In their supplemental briefs, both parties argued that Ferranti's rationale should not be extended to juvenile delinquency proceedings. Moreover, Ferranti has never been applied in the juvenile delinquency context. Consequently, under the current state of the law and based on the parties' agreement that Ferranti does not apply, we decline to apply Ferranti in this case. We also do not find Ferranti to be applicable here. Because parents have "[a] fundamental right to direct the care, custody, and control" of their children, and because "[a] child protective proceeding is 'a single continuous proceeding,' " Ferranti held that a post-dispositional appeal of an adjudication error was not a collateral attack in that context. Ferranti, 504 Mich at 23 (citations omitted). Additionally, the Ferranti Court noted that the interest in finality that underlies the collateral-attack rule must be balanced "against the Legislature's intent as expressed in the juvenile code to support children in their homes . . . and the protection of the constitutional rights of families." Id. at 28. In the context of a child protective proceeding, the Court found that the required balancing favored not applying the collateral-attack rule when a parent was faced with the permanent deprivation of a fundamental liberty interest and could only seek review of the adjudication order by interlocutory appeal, "disincentivizing him or her from timely cooperating with the Department and further delaying a final determination. Id. at 28-29.

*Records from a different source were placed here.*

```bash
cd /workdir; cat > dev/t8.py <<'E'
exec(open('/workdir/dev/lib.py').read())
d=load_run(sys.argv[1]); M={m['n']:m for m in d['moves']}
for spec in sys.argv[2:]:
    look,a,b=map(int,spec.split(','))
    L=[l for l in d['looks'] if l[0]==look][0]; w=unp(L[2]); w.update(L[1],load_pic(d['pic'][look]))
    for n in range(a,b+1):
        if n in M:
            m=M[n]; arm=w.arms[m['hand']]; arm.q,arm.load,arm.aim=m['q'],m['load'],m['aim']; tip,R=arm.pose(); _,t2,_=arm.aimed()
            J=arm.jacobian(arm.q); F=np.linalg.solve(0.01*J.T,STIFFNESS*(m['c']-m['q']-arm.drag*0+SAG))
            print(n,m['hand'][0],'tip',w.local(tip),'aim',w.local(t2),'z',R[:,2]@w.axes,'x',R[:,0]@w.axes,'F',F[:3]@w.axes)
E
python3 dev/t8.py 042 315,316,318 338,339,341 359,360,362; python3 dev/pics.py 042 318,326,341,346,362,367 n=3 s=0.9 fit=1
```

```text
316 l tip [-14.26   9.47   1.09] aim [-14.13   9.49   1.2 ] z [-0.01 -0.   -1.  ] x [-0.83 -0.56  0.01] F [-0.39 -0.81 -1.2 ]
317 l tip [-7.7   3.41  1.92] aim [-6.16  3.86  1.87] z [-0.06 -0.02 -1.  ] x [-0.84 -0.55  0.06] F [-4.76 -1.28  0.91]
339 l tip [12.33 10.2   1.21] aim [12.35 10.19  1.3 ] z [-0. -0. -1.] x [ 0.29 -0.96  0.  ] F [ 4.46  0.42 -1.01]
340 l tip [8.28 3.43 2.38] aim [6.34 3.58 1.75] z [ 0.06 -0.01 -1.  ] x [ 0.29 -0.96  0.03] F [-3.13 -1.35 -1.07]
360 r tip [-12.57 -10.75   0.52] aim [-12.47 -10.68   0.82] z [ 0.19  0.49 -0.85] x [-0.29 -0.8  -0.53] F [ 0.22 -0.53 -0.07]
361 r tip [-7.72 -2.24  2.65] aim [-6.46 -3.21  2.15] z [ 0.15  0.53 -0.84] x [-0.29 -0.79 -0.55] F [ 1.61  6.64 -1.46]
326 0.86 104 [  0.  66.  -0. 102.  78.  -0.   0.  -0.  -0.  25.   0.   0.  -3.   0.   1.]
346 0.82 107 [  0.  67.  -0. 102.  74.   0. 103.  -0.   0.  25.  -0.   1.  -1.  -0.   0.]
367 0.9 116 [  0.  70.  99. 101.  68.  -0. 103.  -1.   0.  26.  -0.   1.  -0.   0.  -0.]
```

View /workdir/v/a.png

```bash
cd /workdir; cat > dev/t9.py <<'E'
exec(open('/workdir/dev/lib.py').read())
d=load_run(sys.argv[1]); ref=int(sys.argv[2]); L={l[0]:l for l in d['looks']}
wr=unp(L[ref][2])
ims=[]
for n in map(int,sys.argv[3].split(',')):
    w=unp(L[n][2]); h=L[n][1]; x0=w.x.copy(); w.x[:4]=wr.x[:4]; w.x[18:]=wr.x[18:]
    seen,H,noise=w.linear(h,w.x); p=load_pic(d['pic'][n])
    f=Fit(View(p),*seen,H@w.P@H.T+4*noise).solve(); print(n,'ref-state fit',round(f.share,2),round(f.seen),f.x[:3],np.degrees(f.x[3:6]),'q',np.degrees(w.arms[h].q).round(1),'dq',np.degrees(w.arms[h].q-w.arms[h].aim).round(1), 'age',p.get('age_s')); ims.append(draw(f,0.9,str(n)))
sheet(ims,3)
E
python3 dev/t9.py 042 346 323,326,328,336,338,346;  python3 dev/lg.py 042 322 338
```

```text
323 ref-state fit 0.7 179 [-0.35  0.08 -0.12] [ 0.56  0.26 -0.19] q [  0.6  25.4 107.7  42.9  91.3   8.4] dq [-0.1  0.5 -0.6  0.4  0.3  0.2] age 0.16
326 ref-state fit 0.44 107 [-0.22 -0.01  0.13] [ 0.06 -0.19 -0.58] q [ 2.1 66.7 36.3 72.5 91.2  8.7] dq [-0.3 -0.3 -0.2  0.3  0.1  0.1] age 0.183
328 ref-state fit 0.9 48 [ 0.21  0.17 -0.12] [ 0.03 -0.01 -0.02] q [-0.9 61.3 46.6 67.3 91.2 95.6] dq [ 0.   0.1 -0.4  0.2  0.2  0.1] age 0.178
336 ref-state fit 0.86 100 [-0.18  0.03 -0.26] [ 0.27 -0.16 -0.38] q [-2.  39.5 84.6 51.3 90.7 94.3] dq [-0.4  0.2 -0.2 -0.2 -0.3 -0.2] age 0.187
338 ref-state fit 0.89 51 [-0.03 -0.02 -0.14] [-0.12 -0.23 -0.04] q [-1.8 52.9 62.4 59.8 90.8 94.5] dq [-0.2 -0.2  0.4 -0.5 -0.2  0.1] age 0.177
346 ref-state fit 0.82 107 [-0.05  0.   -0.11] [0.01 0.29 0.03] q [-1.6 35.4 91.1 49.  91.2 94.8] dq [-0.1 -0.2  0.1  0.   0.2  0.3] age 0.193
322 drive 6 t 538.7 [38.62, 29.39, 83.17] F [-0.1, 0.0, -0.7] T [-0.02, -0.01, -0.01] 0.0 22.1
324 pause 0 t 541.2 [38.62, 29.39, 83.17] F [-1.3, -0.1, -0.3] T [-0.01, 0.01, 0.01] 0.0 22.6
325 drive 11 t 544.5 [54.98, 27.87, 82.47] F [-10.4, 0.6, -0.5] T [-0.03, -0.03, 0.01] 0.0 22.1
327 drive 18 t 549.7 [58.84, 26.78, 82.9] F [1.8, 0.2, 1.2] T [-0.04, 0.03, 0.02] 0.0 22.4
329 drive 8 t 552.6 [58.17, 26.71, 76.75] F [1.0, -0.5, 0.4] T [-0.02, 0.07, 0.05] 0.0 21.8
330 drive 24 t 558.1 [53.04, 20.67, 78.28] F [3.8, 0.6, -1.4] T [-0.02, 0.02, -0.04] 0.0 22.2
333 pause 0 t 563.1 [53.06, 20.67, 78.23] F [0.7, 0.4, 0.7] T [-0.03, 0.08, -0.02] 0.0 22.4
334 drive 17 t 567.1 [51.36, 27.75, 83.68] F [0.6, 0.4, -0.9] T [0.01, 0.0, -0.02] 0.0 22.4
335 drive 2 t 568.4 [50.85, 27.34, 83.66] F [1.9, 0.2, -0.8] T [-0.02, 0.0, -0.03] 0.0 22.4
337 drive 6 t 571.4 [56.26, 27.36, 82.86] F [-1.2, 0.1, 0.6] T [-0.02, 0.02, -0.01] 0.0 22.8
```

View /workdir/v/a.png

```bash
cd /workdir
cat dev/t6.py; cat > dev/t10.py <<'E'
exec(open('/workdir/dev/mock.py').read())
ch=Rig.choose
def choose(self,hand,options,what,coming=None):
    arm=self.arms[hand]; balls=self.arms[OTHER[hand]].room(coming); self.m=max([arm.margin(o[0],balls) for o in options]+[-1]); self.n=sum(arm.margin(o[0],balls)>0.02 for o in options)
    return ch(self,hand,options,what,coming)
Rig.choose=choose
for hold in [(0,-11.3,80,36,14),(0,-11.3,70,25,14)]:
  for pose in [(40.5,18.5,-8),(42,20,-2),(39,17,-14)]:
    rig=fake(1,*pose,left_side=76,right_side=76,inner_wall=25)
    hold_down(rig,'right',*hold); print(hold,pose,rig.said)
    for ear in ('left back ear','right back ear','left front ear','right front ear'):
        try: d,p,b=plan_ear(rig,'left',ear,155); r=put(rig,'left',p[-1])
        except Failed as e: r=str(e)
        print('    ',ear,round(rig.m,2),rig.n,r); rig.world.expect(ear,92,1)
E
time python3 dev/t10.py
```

A juvenile delinquency proceeding is a different animal entirely and, as noted, is more akin to the criminal process. And although these proceedings also may involve the deprivation of liberty, any such deprivation generally is not (unlike in the child protective proceeding context) permanent, and the procedures that govern juvenile delinquency proceedings provide adequate due process protections. Those protections include, as expressly occurred in this case, promptly informing a respondent of his right to appeal an adjudicative order and of the time frame for doing so. We therefore conclude that the concerns that animated the Court in Ferranti are not present here. Despite being informed, at the time of his adjudication, of his right to appeal the adjudication and sentence, respondent chose not to do so, and the time for an appeal of the adjudication and sentence has now long since passed. Kaczmarek, 464 Mich at 485. For all of these reasons, we see no proper basis to extend Ferranti to cases such as respondent's, and therefore, under Pickett, Kaczmarek, and Madison, we hold that respondent's challenges to the order of adjudication are impermissible collateral attacks, and we decline to address them.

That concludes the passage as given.